Quando sei vecchio, torni al sole,
a quel sole che non vedi più.
E, sali, sali, sali, sali
cento metri, mille metri, verso il sole.
Un mare di luce, l’odore dell’erba,
e ti ricordi di quando eri forte,
e galoppavi, galoppa, galoppa,
galoppa, galoppa, galoppa, galoppa,
galoppa, galoppa, galoppa, galoppa,
galoppa, galoppa, galoppa, galoppa,
galoppa…
Aah-aah-aah.
Cavallo, cavallo cieco della miniera,
ora sei vecchio, vecchio e malato,
abbandonato, cerchi la mano dell’uomo.
«Peppì, come sei vecchio, Peppì, troppo vecchio.»
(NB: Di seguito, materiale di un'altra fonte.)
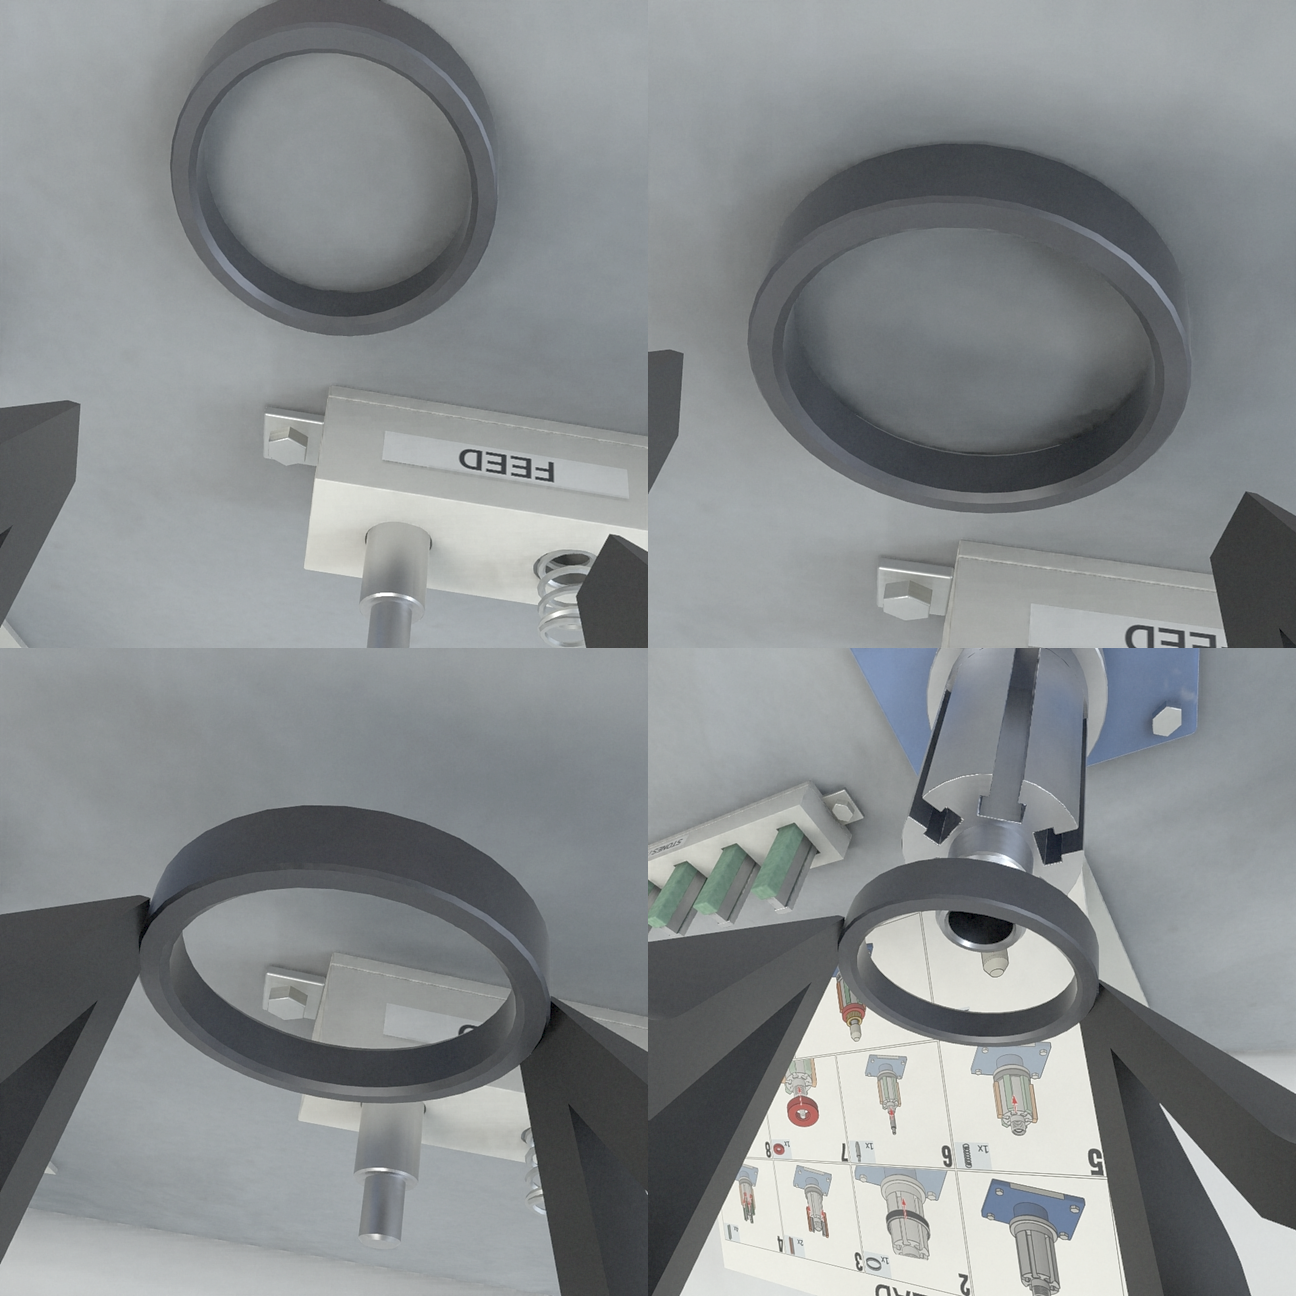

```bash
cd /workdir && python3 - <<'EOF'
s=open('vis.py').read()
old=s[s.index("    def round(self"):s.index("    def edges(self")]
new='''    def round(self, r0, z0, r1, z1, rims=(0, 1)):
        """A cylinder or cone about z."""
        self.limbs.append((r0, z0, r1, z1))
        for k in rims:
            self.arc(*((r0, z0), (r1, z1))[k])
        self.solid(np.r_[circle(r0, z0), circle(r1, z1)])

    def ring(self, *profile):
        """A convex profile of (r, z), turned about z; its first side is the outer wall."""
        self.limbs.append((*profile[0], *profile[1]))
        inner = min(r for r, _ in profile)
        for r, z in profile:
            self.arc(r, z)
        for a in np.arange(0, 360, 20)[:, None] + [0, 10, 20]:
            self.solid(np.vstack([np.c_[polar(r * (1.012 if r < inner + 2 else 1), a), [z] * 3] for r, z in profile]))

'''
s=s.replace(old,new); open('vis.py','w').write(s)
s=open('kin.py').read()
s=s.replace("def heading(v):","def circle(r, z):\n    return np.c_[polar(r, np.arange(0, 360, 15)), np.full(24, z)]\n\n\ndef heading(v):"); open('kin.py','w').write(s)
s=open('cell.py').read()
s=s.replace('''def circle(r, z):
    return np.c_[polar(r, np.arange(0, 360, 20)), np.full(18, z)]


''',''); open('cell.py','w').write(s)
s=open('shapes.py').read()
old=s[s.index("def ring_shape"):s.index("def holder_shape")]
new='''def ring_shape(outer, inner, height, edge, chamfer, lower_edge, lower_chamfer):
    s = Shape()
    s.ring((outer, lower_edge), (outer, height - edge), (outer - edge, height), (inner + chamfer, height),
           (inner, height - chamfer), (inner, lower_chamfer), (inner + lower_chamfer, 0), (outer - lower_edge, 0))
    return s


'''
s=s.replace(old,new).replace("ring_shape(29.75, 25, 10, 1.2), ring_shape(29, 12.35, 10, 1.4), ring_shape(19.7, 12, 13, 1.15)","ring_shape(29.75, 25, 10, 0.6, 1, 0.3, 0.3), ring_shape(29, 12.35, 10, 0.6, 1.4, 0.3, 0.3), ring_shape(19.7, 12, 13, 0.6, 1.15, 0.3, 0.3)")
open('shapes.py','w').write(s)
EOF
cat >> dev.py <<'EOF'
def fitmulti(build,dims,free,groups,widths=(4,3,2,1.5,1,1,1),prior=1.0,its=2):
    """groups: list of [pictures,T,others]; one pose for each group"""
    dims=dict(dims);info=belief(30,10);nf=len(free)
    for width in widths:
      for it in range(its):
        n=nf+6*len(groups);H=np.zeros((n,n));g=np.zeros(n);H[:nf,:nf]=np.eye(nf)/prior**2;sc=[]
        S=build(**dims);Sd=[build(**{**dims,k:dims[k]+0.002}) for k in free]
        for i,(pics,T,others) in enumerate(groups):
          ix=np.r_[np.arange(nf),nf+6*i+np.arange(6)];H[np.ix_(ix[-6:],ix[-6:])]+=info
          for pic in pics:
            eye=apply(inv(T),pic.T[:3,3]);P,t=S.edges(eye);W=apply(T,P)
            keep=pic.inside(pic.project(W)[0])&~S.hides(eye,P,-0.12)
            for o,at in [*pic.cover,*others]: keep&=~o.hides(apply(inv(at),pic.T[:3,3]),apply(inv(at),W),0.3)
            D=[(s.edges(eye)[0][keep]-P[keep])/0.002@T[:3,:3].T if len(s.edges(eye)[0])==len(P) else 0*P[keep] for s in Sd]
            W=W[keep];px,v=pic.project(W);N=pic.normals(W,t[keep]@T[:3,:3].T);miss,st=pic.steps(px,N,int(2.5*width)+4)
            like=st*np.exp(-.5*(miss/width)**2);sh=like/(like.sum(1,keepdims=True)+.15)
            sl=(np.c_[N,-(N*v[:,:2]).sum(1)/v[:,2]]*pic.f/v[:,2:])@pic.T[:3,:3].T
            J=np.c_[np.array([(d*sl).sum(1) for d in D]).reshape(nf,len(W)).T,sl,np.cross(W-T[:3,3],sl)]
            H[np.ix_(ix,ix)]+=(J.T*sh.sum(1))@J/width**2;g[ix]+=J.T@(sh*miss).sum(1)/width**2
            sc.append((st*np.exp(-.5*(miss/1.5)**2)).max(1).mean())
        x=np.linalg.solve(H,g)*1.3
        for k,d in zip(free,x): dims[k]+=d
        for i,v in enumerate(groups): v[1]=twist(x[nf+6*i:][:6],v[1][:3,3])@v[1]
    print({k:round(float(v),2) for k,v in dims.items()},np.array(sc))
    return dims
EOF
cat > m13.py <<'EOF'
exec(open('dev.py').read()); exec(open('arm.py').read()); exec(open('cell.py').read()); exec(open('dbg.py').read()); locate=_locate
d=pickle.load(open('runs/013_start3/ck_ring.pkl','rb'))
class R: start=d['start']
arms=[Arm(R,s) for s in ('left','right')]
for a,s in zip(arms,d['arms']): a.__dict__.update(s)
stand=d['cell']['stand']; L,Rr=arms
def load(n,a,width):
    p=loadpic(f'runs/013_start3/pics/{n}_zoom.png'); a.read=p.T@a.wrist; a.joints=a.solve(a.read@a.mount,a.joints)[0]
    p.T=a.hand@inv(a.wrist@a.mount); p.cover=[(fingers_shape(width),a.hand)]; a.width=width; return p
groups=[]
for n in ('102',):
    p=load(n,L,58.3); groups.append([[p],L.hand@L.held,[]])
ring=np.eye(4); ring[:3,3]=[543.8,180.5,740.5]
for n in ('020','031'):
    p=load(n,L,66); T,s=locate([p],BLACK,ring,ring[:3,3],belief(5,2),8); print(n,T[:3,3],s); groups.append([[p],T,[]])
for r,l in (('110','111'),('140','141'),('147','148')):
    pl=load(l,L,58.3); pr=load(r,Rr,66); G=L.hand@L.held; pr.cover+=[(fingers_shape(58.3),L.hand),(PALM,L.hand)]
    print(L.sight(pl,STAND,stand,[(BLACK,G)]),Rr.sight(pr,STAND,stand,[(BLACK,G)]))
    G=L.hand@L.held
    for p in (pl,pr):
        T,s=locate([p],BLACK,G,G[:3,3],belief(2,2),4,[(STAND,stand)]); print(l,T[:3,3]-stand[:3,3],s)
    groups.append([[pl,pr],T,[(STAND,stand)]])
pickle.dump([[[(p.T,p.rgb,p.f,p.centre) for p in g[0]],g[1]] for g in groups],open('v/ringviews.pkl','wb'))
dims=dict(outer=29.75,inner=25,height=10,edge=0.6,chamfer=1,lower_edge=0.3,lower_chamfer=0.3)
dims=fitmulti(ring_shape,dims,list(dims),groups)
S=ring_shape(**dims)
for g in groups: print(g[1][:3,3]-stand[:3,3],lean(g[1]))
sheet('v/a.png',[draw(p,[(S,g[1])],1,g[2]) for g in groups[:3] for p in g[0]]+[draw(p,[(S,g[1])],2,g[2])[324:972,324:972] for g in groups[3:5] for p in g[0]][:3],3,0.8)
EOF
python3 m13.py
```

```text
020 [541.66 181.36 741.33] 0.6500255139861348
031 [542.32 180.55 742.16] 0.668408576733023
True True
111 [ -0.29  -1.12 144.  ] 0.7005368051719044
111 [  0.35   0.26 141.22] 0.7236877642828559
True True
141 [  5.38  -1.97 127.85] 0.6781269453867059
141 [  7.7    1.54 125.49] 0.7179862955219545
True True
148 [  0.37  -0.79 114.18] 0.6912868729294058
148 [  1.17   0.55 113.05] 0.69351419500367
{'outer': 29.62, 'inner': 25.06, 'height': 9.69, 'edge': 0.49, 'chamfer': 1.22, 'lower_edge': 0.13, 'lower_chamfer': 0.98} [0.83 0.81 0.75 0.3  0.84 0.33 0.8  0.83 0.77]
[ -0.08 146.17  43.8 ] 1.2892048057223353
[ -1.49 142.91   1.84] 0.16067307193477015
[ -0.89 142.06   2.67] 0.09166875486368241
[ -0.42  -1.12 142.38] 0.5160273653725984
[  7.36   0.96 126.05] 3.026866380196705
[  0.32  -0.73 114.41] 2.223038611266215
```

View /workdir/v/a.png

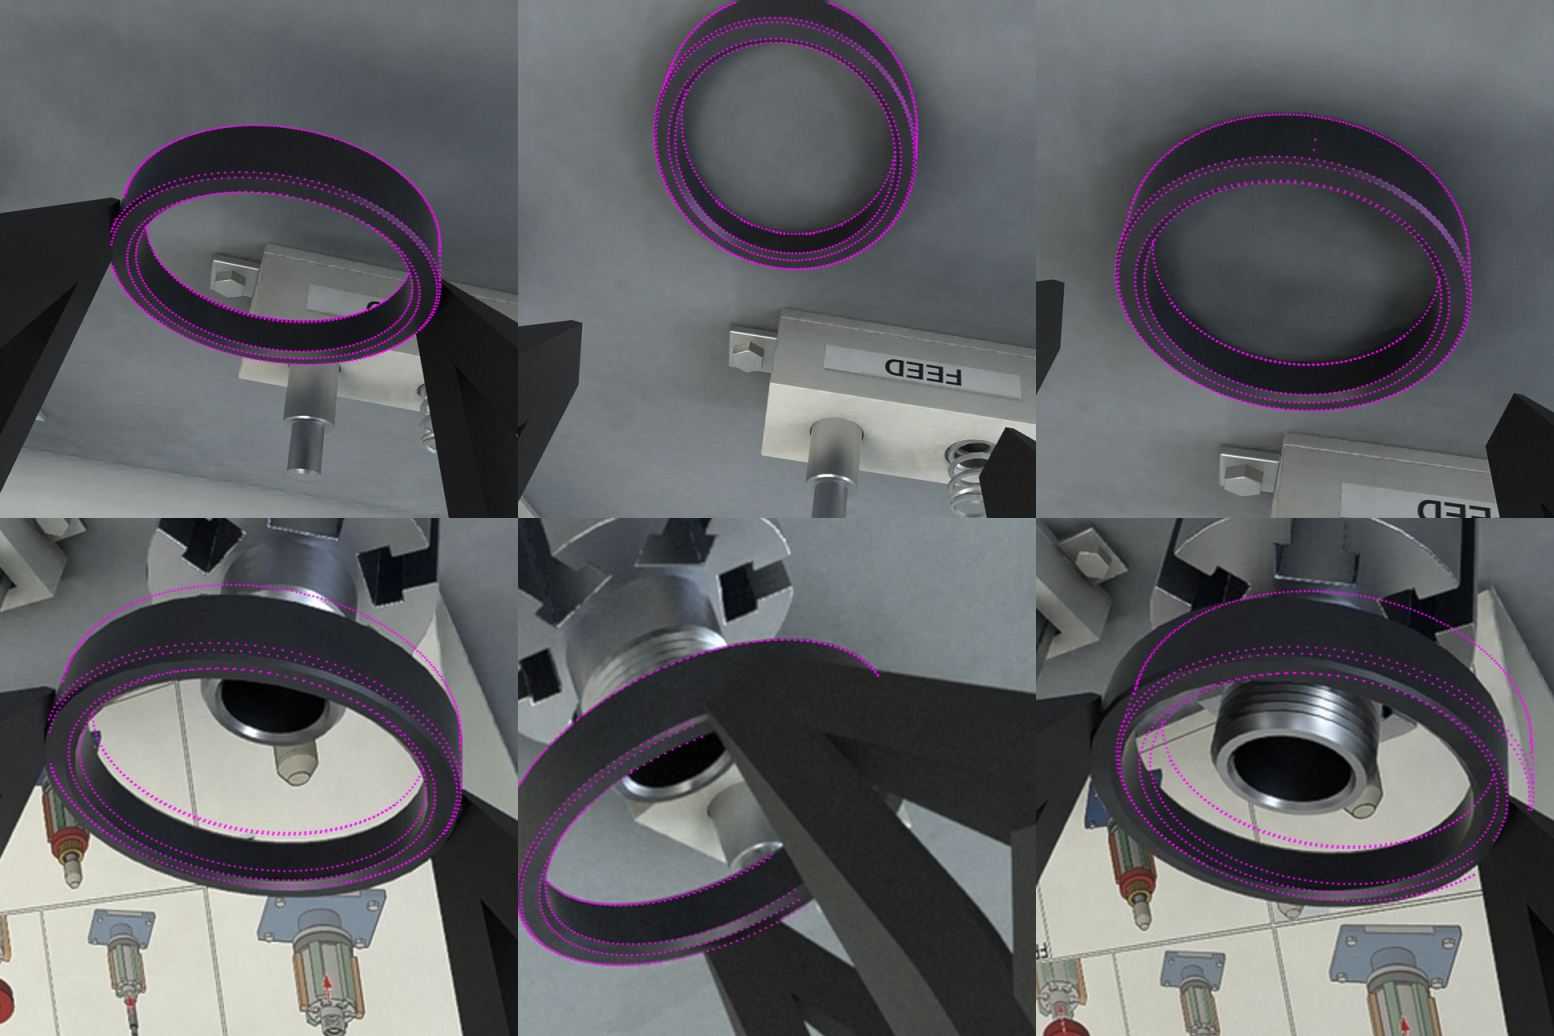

E senti una cosa accostata a un orecchio,
una cosa fredda dentro una mano, una mano che trema,
e senti ‹MBAM!›.
L’uomo di guarda e ti accarezza,
ma tu non senti,
tu galoppi, galoppi, galoppi, galoppi,
galoppi, galoppi, galoppi, galoppi,
galoppi, galoppi, galoppi, galoppi…
1. «È una canzone che parla di un cavallo, appunto si intitola ‟Cavallo cieco della miniera”. La storia è questa, la storia riguarda i cavalli che lavoravano anticamente nelle miniere in Sicilia, nelle miniere di zolfo, perché, in quei tempi, tiravano i carrelli i cavalli. Oggi è diverso, ci sono altri mezzi. E siccome stavano molto tempo sotto le miniere, i cavalli diventavano ciechi. E in Sicilia, anticamente, c’era questa festa tragica, che si chiamava appunto ‟La Pasqua dei cavalli”, ed era il padrone stesso del cavallo che lo portava su, al sole, e con un gesto tragico e pietoso lo eliminava.»